Pressure Effect on the Condensate Stabilizer Column Performance – Part 5

This tip is the follow up of January 2017 tip of the month (TOTM) [1] which investigated a non-refluxed condensate stabilizer column having a split design where a portion of the feed is pre-heated by heat exchange with the bottoms product (see also page 352 of Reference [2]). The remainder of the feed is fed to the top tray, similar to a standard “cold feed” stabilizer. That tip simulated the performance of a split-feed and non-refluxed condensate stabilizer column equipped with a stripping sweet gas stream to reduce the H2S content of a sour condensate. It reported that decreasing the top feed-split from 100% to 80 %, decreases the required reboiler duty and the bottom product temperature, but increases the stabilized condensate TVP (True Vapor Pressure) and H2S content.

 

This tip will perform computer simulation to study the effect of pressure on the performance of a non-refluxed stabilizer column with the same split-feed design. This tip will consider stabilizing a sour condensate for RVP (Reid Vapor Pressure) specification of 7 psi (48 kPa). The tip will report the impact of the column operating pressure on the reboiler duty, top and bottom temperatures, stabilized condensate rate, H2S content, and TVP. The tip will present a summary of the computer simulation results and the key diagrams for the same plant.

 

Case Study 

Figure 1 presents a simplified process flow diagram equipped with the preheater, stripping gas and water-draw tray for stabilization and sweetening of raw sour condensates.

 

 

Figure 1. A non-refluxed stabilizer column with feed-split, side water-draw and stripping gas

 

 

The 3-phase separator upstream of the preheater removes essentially all excess/free water. The tip utilizes a feed splitter to heat up a portion of feed in the preheater by the hot stabilized condensate. The stripping sweet gas stream lowers the H2S content of the stabilized condensate and achieves the desired condensate vapor pressure at the specified reboiler temperature. Three cases of column pressures were considered. For the comparison purposes and regardless of the specified 3-phase separator and column pressure, the separated gases from the 3-phase separator and the stabilizer column are compressed and cooled to specified pressure of 255 psia and temperature of 90 °F (1758 kPaa and 32 °C) in the compressor and cooler shown in the top-left side of this figure.

 

Table 1 presents the raw condensate, containing about 21 mole % H2S, and stripping gas compositions, rates and conditions. Table 2 presents the specified column variables. The condensate stabilizer column specifications for the three cases studied are shown in Table 2. For all three cases, the 3-phase separator pressure was 5 psi (35 kPa) higher than the column feed pressure.

 

 

Table 1. Feed and stripping gas compositions, rates and conditions

 

 

Table 2. Condensate stabilizer column specifications

 

 

Simulation Results

 

Based on the data in Tables 1 and 2, and the process flow diagram of Figure 1, the tip performed simulation using the Soave-Redlich-Kwong (SRK) equation of state [3] in ProMax [4] software. Similar to the previous tip the bottom-splitter ratio was adjusted to meet the specified RVP of the stabilized condensate. Table 3 presents the summary of results for the three specified cases. This table indicates that decreasing the specified 3-phase separator and column pressure decreases the bottom and overhead rates, bottom and overhead temperatures, but increases the compressor power and cooler duty. At lower pressures, more gases are separated in the 3-phase separator and feed rate to the column is reduced. Therefore, the bottom product (stabilized condensate) and overhead product rates decrease. In addition, decreasing column pressure increases the relative volatility (the K-value ratio of the key components) making separation of components easier and hence the required reboiler duty decreases.

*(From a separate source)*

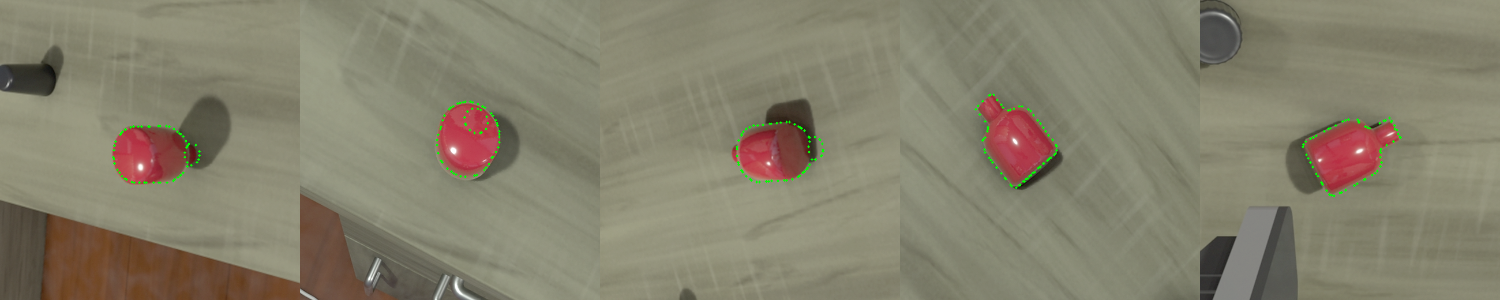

The results presented in Table 3 are practically independent of the top-feed split which varied from 80 to 100 % with an increment of 2%. The values presented in Table 3 are the calculated arithmetic averages for the top-feed split range of 80 to 100%. The simulation results for those variables which were dependent on the top-feed split are shown graphically in the following figures.

 

 

Table 3. Summary of simulation results for three specified column pressures

 

 

Figure 2 presents the required reboiler duty as a function of the top feed-split and the specified column bottom pressure. This figure indicates that decreasing column bottom pressure decreases reboiler duty and the reboiler duty increases linearly with the top feed-split %. At a specified column pressure, increasing top-feed spilt decreases the hot-feed rate to column and hence increases the reboiler duty. However, the installation of the preheater reduced the required reboiler duty by about 19% for the case of top feed-split of 80% due to the heat recovery from the hot bottom product (stabilized condensate).

Figure 3 presents the variation of stabilized condensate temperature as a function of the top feed-split. Decreasing the top feed-split from 100 to 80%, decreases the bottom product temperature by about 2 °F (1.1 °C) for the three specified bottom pressures. Decreasing the specified column pressure, decreases the bottom temperature because component vapor pressure and temperature are directly related.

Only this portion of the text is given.